Overclocking and Conclusion
To give a feel for the overclocking performance potential of the Maximus VIII Formula motherboard, we attempted to push it to known CPU-supported performance parameters with minimal tweaking. The board was able to hit a maximum base clock speed of 267MHz with a CPU speed of 4.5GHz, a matching 4.5GHz ring bus speed, and a 2490MHz memory speed. With the base clock rolled back to 167MHz, we were able to push the CPU to 4.67GHz with a 4.5GHz ring bus and 3340Mhz memory speeds. With the base clock rolled back to its stock 100Mhz speed, we pushed the CPU to 4.6GHz with a 4.5GHz ring bus and 3333MHz memory speeds. The memory has run faster in other boards, but wouldn't go much above 3340Mhz in this board. All overclocking sessions remained stable for over 4hrs. System stability was tested running the AIDA64 stability test in conjunction with EVGA's OC Scanner X graphical benchmark running at 1280×1024 resolution and 8x MSAA in stress test mode. Note that 16GB (2 x 8GB) of Corsair Vengeance LPX DDR4-2666 and 16GB (4 x 4GB) of Corsair Vengeance LPX DDR4-3200 memory modules were used for the overclocking tests.
267MHz Base Clock Stats
167MHz Base Clock Stats
100MHz Base Clock Stats with 3333MHz Memory
Note that this is is meant only as a quick preview of the board's performance potential. With more time to tweak the settings to a greater extent, pushing to a higher base clock and ring bus speed may have been achievable, in addition to an overnight stability run without issue.

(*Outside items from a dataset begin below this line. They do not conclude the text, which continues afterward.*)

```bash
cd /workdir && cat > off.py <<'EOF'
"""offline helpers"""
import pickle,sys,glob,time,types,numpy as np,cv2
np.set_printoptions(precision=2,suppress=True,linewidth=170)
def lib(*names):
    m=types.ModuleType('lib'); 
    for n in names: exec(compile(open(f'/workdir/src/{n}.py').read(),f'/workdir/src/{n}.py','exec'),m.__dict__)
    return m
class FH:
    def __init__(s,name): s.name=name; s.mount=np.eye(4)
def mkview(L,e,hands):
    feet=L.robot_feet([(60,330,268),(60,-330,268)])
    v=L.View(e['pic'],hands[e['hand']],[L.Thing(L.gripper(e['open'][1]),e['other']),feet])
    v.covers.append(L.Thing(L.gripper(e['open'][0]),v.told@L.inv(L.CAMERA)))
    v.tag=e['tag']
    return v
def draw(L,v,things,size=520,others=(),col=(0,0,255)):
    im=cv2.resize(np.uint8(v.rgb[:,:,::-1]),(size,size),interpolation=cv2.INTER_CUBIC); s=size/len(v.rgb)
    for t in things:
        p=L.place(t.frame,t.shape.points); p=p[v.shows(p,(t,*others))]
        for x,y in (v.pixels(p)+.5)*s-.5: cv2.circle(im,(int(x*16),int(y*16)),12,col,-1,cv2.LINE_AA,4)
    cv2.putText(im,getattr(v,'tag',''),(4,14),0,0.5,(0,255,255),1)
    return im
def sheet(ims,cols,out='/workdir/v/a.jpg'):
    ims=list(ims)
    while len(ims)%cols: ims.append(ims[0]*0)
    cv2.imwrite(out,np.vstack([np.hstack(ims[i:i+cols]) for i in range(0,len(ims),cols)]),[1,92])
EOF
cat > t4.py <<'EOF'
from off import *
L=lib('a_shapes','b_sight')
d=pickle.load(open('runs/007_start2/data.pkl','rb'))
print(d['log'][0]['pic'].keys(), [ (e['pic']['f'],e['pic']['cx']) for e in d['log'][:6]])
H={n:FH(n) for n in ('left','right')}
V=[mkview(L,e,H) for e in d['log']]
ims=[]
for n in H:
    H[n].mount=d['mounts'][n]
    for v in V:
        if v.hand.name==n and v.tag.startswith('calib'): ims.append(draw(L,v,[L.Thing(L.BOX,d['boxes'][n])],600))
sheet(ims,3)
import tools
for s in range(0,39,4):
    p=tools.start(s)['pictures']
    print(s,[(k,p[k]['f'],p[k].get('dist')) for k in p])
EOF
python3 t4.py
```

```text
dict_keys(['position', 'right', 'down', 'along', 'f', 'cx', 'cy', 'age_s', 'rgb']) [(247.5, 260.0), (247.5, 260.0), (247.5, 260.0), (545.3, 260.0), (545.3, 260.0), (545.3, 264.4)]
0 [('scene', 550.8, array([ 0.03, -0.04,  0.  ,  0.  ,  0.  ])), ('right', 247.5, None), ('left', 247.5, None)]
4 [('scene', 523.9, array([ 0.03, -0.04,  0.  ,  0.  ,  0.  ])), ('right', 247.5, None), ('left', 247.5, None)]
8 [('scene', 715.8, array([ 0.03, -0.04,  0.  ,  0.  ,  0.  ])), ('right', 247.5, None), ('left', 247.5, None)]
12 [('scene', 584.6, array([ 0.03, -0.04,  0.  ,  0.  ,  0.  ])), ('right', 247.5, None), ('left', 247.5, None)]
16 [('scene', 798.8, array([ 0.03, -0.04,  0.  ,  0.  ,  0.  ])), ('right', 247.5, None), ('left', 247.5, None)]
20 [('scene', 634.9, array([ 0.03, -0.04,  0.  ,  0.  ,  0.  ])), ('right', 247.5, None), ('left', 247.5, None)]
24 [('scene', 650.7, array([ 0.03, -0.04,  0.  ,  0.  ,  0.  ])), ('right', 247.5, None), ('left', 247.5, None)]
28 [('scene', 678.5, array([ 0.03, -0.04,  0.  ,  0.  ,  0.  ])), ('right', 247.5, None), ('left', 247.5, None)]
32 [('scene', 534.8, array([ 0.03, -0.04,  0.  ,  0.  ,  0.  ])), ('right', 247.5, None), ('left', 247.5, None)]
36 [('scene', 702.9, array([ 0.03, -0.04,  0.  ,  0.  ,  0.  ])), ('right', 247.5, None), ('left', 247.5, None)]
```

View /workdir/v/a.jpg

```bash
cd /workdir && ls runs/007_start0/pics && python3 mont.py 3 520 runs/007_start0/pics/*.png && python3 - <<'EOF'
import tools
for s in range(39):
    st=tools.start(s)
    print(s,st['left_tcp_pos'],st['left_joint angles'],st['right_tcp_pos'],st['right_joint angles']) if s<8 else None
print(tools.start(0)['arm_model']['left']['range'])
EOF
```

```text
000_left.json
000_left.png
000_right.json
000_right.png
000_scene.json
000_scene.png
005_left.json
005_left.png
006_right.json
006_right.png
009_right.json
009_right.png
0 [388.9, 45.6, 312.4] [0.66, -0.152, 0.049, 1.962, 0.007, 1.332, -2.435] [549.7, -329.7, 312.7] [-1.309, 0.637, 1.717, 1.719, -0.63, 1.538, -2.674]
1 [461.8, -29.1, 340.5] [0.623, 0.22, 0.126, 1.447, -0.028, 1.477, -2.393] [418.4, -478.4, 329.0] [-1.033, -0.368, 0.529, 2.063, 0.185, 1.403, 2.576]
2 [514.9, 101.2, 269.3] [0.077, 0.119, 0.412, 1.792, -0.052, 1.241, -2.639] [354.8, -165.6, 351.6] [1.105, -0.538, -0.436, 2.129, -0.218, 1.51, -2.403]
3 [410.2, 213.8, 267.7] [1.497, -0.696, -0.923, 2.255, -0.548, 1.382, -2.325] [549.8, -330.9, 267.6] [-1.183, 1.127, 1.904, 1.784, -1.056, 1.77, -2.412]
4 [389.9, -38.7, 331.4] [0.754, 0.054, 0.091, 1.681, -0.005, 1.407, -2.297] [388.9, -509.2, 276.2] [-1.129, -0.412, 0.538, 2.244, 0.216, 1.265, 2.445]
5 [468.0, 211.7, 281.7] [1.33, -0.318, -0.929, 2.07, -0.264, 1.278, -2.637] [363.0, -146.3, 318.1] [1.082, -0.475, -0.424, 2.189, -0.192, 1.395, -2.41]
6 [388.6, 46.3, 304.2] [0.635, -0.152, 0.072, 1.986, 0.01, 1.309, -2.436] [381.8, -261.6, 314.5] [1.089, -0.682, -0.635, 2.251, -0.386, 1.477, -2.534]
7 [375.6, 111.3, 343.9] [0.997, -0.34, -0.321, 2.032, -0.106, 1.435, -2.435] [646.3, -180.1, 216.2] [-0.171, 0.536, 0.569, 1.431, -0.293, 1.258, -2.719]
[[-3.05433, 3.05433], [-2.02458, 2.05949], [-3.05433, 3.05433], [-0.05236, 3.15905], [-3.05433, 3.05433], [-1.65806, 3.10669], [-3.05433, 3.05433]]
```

The Maximus VIII Formula motherboard performed well at both stock and overclocked speeds with no oddities seen in testing. Its peripherals and subsystems all performed well within spec as well.
As of September 02, the ASUS Maximus VIII Formula motherboard was available at Amazon.com for $369.00 with Prime shipping. The board was also available from Newegg.com for $364.07 and from B&H for $369.00.
There's really only one word that describes ASUS' Maximus VIII Formula board – fierce. ASUS was able to take a winning design with their Formula and improve it to the point of perfection. The board's aesthetics and features are a well-balanced synthesis meant to appeal to a wide variety of enthusiasts and gamers alike. The over-engineered design and overclocking tools integrated give enough tools to hang with just about any board out there, while the RGB LEDs, redesigned aesthetics, and stellar integrated sound system are enough to satisfy any gamer. Further, setting up and overclocking the board were an exercise in simplicity, making for a well-rounded experience out of the box. The true feather in the board's cap was in the integration of the EK VRM liquid cooler, giving any liquid-cooling enthusiast a basis from which to build an exquisite cooling solution.
- Stock performance
- Overclocking performance
- Board aesthetics, layout, and design
- Motherboard manual details and quality
- UEFI BIOS design and usability
- Intel GigE network controller performance
- CMOS battery placement
- M.2 port placement
- EK designed VRM hybrid cooling solution
- Configurable RGB LEDs
It needs ground effects.
It needs ground effects.
I have the V formula. I
I have the V formula. I wouldn’t buy again, no matter how much this seems to be upgraded. Poor build quality and I dont trust ASUS’ software.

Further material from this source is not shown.